Kepulauan Riau – Aroma ketidakadilan kian tercium di Pengadilan Negeri (PN) Tanjung Balai Karimun. Ketua Dewan Pimpinan Wilayah (DPW) Persatuan Wartawan Duta Pena Indonesia (PWDPI) Provinsi Kepulauan Riau, Hatik Hidayati Setiowati, dengan tegas menuding adanya dugaan praktik oligarki demi memenangkan PT Karimun Sejahtera Propertindo (KSP). Ratusan masyarakat pun disebut-sebut menjadi korban dari keputusan tersebut.
Putusan yang menjadi sorotan ini adalah perkara dengan nomor 19/Pdt.G/2024/PN.Tbk, yang memutuskan kemenangan untuk PT KSP. Menurut Hatik, keputusan ini sarat kejanggalan dan mengabaikan fakta di persidangan.
"Mewakili ratusan warga yang dirugikan, kami sepakat melakukan banding di Pengadilan Tinggi Kepri serta akan mengadakan aksi unjuk rasa besar-besaran," tegas Hatik saat dikonfirmasi Selasa (2/9/2025).
Ia juga menyebut adanya dugaan persekongkolan antara pihak perusahaan dengan oknum pengadilan serta Badan Pertanahan Nasional (BPN) setempat. Sejumlah eksepsi yang diajukan pihaknya pun diabaikan, termasuk:
1. Error in persona karena salah sasaran (Error in subjectum).

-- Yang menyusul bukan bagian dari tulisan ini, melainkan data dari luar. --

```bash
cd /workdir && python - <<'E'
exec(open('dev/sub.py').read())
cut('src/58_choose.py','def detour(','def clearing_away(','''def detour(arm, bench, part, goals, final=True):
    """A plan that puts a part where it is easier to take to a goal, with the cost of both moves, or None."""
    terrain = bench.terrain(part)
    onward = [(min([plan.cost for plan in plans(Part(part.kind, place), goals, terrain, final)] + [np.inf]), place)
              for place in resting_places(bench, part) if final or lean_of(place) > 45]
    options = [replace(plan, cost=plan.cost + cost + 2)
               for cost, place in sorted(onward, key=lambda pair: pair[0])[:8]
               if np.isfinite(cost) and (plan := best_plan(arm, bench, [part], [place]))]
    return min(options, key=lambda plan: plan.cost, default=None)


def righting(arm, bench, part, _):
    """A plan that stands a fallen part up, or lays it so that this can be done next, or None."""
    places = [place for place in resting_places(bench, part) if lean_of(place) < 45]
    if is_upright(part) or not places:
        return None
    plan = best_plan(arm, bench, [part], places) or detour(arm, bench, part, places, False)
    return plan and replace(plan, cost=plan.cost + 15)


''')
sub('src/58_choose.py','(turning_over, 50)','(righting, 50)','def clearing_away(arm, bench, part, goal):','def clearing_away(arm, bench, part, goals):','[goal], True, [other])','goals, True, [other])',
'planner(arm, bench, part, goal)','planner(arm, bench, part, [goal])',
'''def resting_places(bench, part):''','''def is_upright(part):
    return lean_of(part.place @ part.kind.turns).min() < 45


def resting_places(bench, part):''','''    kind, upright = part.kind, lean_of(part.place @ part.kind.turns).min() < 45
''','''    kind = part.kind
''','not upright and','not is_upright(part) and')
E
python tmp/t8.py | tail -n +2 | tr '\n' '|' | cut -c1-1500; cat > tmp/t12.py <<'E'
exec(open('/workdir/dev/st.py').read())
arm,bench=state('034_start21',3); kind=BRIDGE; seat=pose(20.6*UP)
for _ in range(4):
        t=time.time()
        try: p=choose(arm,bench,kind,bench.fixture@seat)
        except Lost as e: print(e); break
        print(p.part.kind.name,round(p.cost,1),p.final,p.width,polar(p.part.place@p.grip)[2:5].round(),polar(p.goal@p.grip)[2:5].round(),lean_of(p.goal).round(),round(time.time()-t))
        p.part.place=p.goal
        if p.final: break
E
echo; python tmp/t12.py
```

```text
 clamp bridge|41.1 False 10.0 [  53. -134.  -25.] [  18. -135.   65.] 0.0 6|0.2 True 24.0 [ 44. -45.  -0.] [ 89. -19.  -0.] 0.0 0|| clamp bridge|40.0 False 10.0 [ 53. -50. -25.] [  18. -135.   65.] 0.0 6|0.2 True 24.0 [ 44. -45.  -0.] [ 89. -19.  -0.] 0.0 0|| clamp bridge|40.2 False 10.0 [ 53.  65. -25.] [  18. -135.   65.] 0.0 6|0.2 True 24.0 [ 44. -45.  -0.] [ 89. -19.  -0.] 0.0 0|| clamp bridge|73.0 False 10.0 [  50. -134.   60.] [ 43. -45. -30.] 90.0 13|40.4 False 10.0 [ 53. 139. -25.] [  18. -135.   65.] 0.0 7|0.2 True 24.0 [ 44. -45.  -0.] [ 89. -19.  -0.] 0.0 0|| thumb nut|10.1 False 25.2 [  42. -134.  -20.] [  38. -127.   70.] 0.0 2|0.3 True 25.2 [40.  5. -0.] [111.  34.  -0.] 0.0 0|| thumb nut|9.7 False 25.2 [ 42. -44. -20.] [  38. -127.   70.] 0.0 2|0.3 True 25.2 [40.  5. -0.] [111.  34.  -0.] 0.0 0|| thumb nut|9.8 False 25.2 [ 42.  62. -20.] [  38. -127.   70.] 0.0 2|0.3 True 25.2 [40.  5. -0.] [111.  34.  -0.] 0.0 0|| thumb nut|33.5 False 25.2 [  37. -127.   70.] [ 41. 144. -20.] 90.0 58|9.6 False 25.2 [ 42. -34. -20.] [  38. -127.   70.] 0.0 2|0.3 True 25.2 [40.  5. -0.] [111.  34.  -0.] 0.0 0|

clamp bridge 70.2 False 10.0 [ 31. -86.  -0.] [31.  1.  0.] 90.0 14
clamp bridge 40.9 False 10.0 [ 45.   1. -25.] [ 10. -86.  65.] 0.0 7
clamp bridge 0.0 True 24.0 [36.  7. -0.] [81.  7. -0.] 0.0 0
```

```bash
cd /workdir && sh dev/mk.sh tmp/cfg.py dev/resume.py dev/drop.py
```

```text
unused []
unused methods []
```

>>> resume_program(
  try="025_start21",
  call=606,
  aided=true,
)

2. Error in persona karena kurang pihak (Exeptie plurium litis consortium).
3. Gugatan kabur akibat kesalahan penulisan dan identitas tergugat.
4. Gugatan kabur (Obscuur Libel).
5. Gugatan kabur karena posita dan petitum kontradiksi.
6. Gugatan kabur karena objek sengketa tidak jelas (Error in objecto).
Namun, menurut Hatik, majelis hakim justru menolak semua eksepsi tersebut tanpa pertimbangan hukum yang lengkap dan menyeluruh.
"Padahal, fakta persidangan jelas menunjukkan bahwa tanah tersebut telah dikuasai warga selama lebih dari 30 tahun, sementara pihak PT KSP sejak tahun 2000 tidak pernah turun ke lapangan ataupun mengelola lahan," jelasnya.
Ia menuding adanya dugaan praktik mafia tanah yang terstruktur, masif, dan sistematis (TSM). Oleh karena itu, Hatik meminta Presiden Prabowo, Menteri ATR/BPN Nusron Wahid, Mahkamah Agung, dan Kejaksaan Agung untuk memeriksa para oknum yang diduga terlibat.
"Sesuai aturan, jika tanah tidak dikelola lebih dari dua tahun, negara berhak mengambil alih. Lebih dari itu, jika tanah tidak dikuasai selama 20 tahun, maka hak milik dinyatakan hilang," pungkasnya.
Kasus ini dipastikan akan terus berlanjut dan menjadi sorotan publik di edisi mendatang. (Tim Media Group PWDPI).